Хишен сидел за столом в своём "кабинете" и с тоской оглядывал развешанные по стенам роскошные ковры, драгоценные гобелены, яркие картины в рамах из дорогого "стеклянного" дерева, изукрашенное вязью, гравировкой и самоцветами оружие, огромные золотые и серебряные блюда, цепи и цепочки с увесистыми, усыпанными брильянтами орденами, медальонами, утонченными кулонами. Затем его блуждающий взгляд переходил на роскошные комоды, мраморные полки, заставленные изящными вазами, золотыми замысловатыми канделябрами, маленькими забавными скульптурами, красивыми разноцветными бутылками, элегантными стеклянными сосудами с нюхательными солями, специями, "порошками любви", дивными шкатулками, ларцами и ковчежцами, содержимое которых он уже не помнил. От всего этого сейчас почему-то мутило. Жутко болела грудь, вернее даже не грудь, а как будто всё туловище, отзывавшееся нестерпимой болью на любое движение. Хишен сердился на бабу Габу, измазюкала всего какой-то зеленой дрянью, а легче не становится. Не раз и не два он поглядывал на череп с "алмазной пылью". Стоит вдохнуть лишь щепотку и боль утихнет, придет блаженство и несказанное удовольствие, напоминающее пик сексуальных утех, будет волнами пробегать по трепещущему телу, вознося счастливчика к небесным высям. Но Хишен не решался. Ему было отлично известно как быстро "алмазная пыль" иссушает мозг и превращает человека в тощую полумертвую развалину. Слишком быстро. Он отваживался только немного втирать в кожу. Пытаясь отвлечься, он глядел на череп и вспоминал того бравого королевского полковника, которому он некогда принадлежал. Полковник был силен духом, крепок телом, но не отличался умом. С невообразимым упорством он преследовал Хишена, тогда всего лишь главаря небольшой, но до ужаса дикой и беспощадной шайки головорезов, по южным степям Агрона. Это длилось чуть ли не полгода, упрямство полковника просто выбешивало Хишена, в конце концов загнанного в совершенно дикие непролазные чащи где-то на границе с Вэлуонном. Но удача отвернулась от бравого полковника и теперь его череп является украшением стола повелителя Гроанбурга.

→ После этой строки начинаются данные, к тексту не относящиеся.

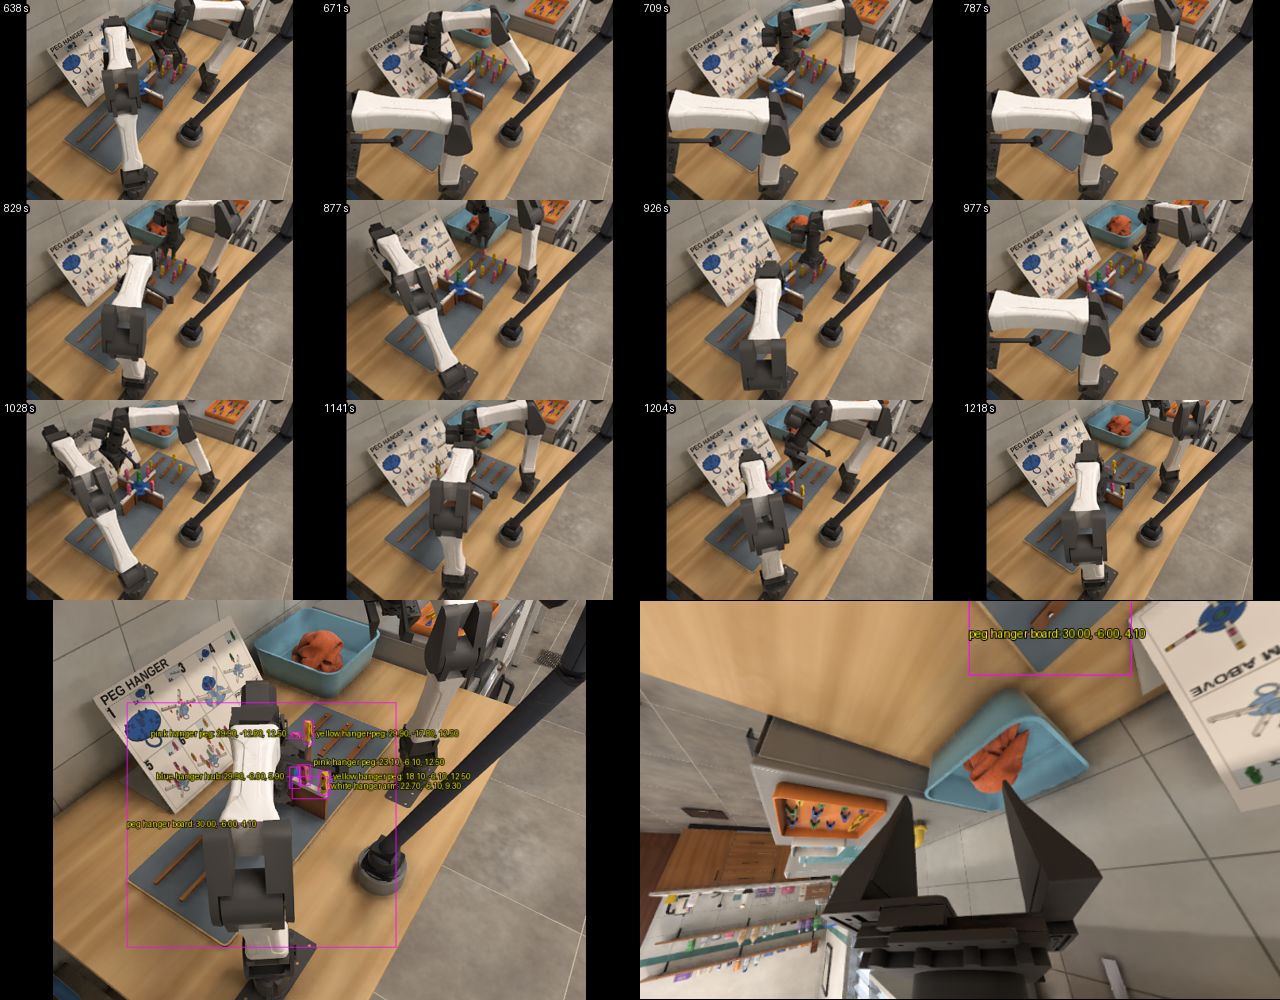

Хишен снова подумал о том что надо бы сходить поглядеть как продвигаются дела с ямой для металлической твари. Но двигаться совершенно не хотелось. Да кроме того, хотя он конечно ни за что в этом бы не признался, вспоминая своё столкновение с жутким псом и обдумывая всё то что нарассказывал Ронберг, его всё больше и больше охватывало нечто вроде робости перед этим непостижимым созданием. Ему не хотелось выходить наружу пока эта тварь вольготно лежит себе посреди площади, пусть и не способная сдвинуться с места. Чудовище испускало молнии, метало иглы, изрыгало огонь, творило призраки людей, подделывало голоса, и бог его знает на что ещё оно способно. И тут Ронберг прав, даже и без задних лап, оно всё ещё опасно. И Хишен с нетерпением ждал вести о том что жуткая тварь погребена.